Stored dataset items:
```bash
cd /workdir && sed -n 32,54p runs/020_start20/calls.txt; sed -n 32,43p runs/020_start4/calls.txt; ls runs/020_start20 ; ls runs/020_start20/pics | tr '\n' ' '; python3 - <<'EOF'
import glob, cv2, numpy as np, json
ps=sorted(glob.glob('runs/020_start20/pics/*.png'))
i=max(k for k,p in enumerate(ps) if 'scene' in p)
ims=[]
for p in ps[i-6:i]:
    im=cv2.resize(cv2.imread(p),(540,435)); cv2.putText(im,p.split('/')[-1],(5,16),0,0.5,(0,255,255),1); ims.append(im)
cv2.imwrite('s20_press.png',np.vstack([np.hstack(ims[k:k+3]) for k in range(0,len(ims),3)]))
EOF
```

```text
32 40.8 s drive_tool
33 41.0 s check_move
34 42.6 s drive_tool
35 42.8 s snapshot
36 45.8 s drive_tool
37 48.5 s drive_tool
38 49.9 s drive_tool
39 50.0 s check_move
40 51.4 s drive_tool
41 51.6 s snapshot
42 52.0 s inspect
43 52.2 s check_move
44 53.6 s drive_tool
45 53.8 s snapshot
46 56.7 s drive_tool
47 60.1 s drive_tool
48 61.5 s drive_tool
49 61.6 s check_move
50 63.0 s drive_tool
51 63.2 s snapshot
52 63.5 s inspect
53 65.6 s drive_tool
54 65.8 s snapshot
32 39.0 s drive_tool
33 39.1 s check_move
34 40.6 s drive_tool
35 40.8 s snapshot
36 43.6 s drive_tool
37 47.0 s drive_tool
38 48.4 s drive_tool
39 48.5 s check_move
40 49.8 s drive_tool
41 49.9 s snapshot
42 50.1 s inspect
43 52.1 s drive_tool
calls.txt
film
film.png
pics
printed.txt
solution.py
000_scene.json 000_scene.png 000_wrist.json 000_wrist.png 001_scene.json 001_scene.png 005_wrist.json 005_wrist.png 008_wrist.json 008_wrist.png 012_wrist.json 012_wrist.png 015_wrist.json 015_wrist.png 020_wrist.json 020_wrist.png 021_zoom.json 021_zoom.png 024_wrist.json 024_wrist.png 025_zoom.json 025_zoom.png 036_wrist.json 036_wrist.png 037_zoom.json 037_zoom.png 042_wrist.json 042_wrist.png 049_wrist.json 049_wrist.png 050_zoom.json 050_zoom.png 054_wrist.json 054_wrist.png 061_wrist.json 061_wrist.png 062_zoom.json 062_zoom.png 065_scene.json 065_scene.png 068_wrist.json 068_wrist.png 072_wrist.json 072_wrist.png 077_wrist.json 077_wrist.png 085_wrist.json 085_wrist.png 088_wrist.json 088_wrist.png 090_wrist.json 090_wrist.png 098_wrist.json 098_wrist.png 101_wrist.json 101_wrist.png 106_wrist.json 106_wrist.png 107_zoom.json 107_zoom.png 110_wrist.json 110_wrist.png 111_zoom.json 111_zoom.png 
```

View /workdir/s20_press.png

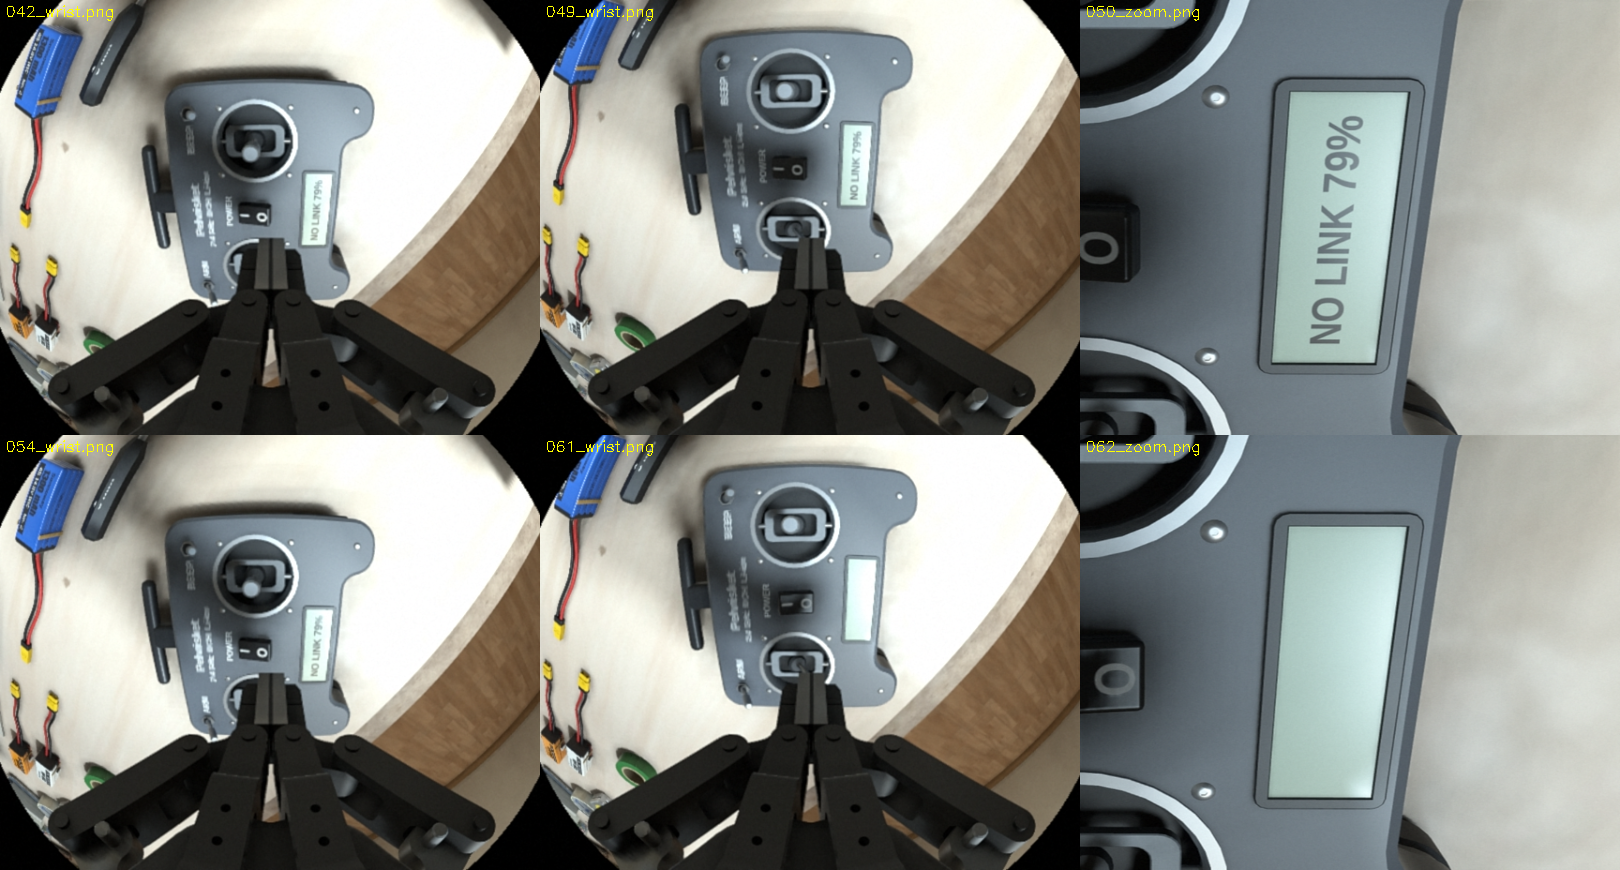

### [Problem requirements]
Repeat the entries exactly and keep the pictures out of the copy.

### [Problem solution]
```bash
cd /workdir && sed -n 32,54p runs/020_start20/calls.txt; sed -n 32,43p runs/020_start4/calls.txt; ls runs/020_start20 ; ls runs/020_start20/pics | tr '\n' ' '; python3 - <<'EOF'
import glob, cv2, numpy as np, json
ps=sorted(glob.glob('runs/020_start20/pics/*.png'))
i=max(k for k,p in enumerate(ps) if 'scene' in p)
ims=[]
for p in ps[i-6:i]:
    im=cv2.resize(cv2.imread(p),(540,435)); cv2.putText(im,p.split('/')[-1],(5,16),0,0.5,(0,255,255),1); ims.append(im)
cv2.imwrite('s20_press.png',np.vstack([np.hstack(ims[k:k+3]) for k in range(0,len(ims),3)]))
EOF
```

```text
32 40.8 s drive_tool
33 41.0 s check_move
34 42.6 s drive_tool
35 42.8 s snapshot
36 45.8 s drive_tool
37 48.5 s drive_tool
38 49.9 s drive_tool
39 50.0 s check_move
40 51.4 s drive_tool
41 51.6 s snapshot
42 52.0 s inspect
43 52.2 s check_move
44 53.6 s drive_tool
45 53.8 s snapshot
46 56.7 s drive_tool
47 60.1 s drive_tool
48 61.5 s drive_tool
49 61.6 s check_move
50 63.0 s drive_tool
51 63.2 s snapshot
52 63.5 s inspect
53 65.6 s drive_tool
54 65.8 s snapshot
32 39.0 s drive_tool
33 39.1 s check_move
34 40.6 s drive_tool
35 40.8 s snapshot
36 43.6 s drive_tool
37 47.0 s drive_tool
38 48.4 s drive_tool
39 48.5 s check_move
40 49.8 s drive_tool
41 49.9 s snapshot
42 50.1 s inspect
43 52.1 s drive_tool
calls.txt
film
film.png
pics
printed.txt
solution.py
000_scene.json 000_scene.png 000_wrist.json 000_wrist.png 001_scene.json 001_scene.png 005_wrist.json 005_wrist.png 008_wrist.json 008_wrist.png 012_wrist.json 012_wrist.png 015_wrist.json 015_wrist.png 020_wrist.json 020_wrist.png 021_zoom.json 021_zoom.png 024_wrist.json 024_wrist.png 025_zoom.json 025_zoom.png 036_wrist.json 036_wrist.png 037_zoom.json 037_zoom.png 042_wrist.json 042_wrist.png 049_wrist.json 049_wrist.png 050_zoom.json 050_zoom.png 054_wrist.json 054_wrist.png 061_wrist.json 061_wrist.png 062_zoom.json 062_zoom.png 065_scene.json 065_scene.png 068_wrist.json 068_wrist.png 072_wrist.json 072_wrist.png 077_wrist.json 077_wrist.png 085_wrist.json 085_wrist.png 088_wrist.json 088_wrist.png 090_wrist.json 090_wrist.png 098_wrist.json 098_wrist.png 101_wrist.json 101_wrist.png 106_wrist.json 106_wrist.png 107_zoom.json 107_zoom.png 110_wrist.json 110_wrist.png 111_zoom.json 111_zoom.png 
```

View /workdir/s20_press.png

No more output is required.